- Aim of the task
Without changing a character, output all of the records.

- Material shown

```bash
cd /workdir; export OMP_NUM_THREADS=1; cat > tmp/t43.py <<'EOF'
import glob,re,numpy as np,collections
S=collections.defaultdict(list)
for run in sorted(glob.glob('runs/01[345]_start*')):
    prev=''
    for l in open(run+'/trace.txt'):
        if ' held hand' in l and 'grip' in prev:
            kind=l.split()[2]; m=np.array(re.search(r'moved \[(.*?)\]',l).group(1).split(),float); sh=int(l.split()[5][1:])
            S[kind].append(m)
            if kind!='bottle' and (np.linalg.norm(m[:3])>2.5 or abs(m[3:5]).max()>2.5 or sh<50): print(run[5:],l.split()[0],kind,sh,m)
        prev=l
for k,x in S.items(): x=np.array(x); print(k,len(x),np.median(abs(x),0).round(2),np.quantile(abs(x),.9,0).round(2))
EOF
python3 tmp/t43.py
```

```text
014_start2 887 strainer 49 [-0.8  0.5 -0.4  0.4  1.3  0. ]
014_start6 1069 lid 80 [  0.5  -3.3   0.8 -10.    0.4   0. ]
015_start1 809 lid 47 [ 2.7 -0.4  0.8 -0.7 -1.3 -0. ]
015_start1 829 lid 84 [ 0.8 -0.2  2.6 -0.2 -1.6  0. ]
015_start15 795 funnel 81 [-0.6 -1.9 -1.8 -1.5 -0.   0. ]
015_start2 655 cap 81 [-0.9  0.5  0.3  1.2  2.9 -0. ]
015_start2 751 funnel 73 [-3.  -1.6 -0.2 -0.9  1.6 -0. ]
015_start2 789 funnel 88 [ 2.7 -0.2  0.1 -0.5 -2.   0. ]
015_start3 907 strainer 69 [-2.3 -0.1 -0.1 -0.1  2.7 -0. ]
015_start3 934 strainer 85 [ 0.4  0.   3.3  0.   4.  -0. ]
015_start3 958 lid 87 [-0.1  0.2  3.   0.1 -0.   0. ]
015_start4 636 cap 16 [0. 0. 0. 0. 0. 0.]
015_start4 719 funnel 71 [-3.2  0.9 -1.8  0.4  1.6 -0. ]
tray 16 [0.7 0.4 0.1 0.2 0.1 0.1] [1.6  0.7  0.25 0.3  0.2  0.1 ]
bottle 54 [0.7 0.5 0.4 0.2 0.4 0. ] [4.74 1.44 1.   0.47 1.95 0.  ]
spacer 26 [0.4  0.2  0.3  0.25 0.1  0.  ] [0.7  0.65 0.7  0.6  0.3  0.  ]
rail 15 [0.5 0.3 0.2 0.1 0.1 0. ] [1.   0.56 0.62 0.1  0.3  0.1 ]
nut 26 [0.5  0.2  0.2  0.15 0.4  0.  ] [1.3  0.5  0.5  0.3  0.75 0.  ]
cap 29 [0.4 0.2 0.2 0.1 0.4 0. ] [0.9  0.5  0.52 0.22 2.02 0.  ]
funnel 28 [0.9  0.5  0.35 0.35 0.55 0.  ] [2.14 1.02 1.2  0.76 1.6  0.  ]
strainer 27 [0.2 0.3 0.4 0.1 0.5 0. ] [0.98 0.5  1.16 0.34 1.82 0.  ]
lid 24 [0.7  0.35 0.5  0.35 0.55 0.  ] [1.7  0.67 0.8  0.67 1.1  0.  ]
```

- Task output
```bash
cd /workdir; export OMP_NUM_THREADS=1; cat > tmp/t43.py <<'EOF'
import glob,re,numpy as np,collections
S=collections.defaultdict(list)
for run in sorted(glob.glob('runs/01[345]_start*')):
    prev=''
    for l in open(run+'/trace.txt'):
        if ' held hand' in l and 'grip' in prev:
            kind=l.split()[2]; m=np.array(re.search(r'moved \[(.*?)\]',l).group(1).split(),float); sh=int(l.split()[5][1:])
            S[kind].append(m)
            if kind!='bottle' and (np.linalg.norm(m[:3])>2.5 or abs(m[3:5]).max()>2.5 or sh<50): print(run[5:],l.split()[0],kind,sh,m)
        prev=l
for k,x in S.items(): x=np.array(x); print(k,len(x),np.median(abs(x),0).round(2),np.quantile(abs(x),.9,0).round(2))
EOF
python3 tmp/t43.py
```

```text
014_start2 887 strainer 49 [-0.8  0.5 -0.4  0.4  1.3  0. ]
014_start6 1069 lid 80 [  0.5  -3.3   0.8 -10.    0.4   0. ]
015_start1 809 lid 47 [ 2.7 -0.4  0.8 -0.7 -1.3 -0. ]
015_start1 829 lid 84 [ 0.8 -0.2  2.6 -0.2 -1.6  0. ]
015_start15 795 funnel 81 [-0.6 -1.9 -1.8 -1.5 -0.   0. ]
015_start2 655 cap 81 [-0.9  0.5  0.3  1.2  2.9 -0. ]
015_start2 751 funnel 73 [-3.  -1.6 -0.2 -0.9  1.6 -0. ]
015_start2 789 funnel 88 [ 2.7 -0.2  0.1 -0.5 -2.   0. ]
015_start3 907 strainer 69 [-2.3 -0.1 -0.1 -0.1  2.7 -0. ]
015_start3 934 strainer 85 [ 0.4  0.   3.3  0.   4.  -0. ]
015_start3 958 lid 87 [-0.1  0.2  3.   0.1 -0.   0. ]
015_start4 636 cap 16 [0. 0. 0. 0. 0. 0.]
015_start4 719 funnel 71 [-3.2  0.9 -1.8  0.4  1.6 -0. ]
tray 16 [0.7 0.4 0.1 0.2 0.1 0.1] [1.6  0.7  0.25 0.3  0.2  0.1 ]
bottle 54 [0.7 0.5 0.4 0.2 0.4 0. ] [4.74 1.44 1.   0.47 1.95 0.  ]
spacer 26 [0.4  0.2  0.3  0.25 0.1  0.  ] [0.7  0.65 0.7  0.6  0.3  0.  ]
rail 15 [0.5 0.3 0.2 0.1 0.1 0. ] [1.   0.56 0.62 0.1  0.3  0.1 ]
nut 26 [0.5  0.2  0.2  0.15 0.4  0.  ] [1.3  0.5  0.5  0.3  0.75 0.  ]
cap 29 [0.4 0.2 0.2 0.1 0.4 0. ] [0.9  0.5  0.52 0.22 2.02 0.  ]
funnel 28 [0.9  0.5  0.35 0.35 0.55 0.  ] [2.14 1.02 1.2  0.76 1.6  0.  ]
strainer 27 [0.2 0.3 0.4 0.1 0.5 0. ] [0.98 0.5  1.16 0.34 1.82 0.  ]
lid 24 [0.7  0.35 0.5  0.35 0.55 0.  ] [1.7  0.67 0.8  0.67 1.1  0.  ]
```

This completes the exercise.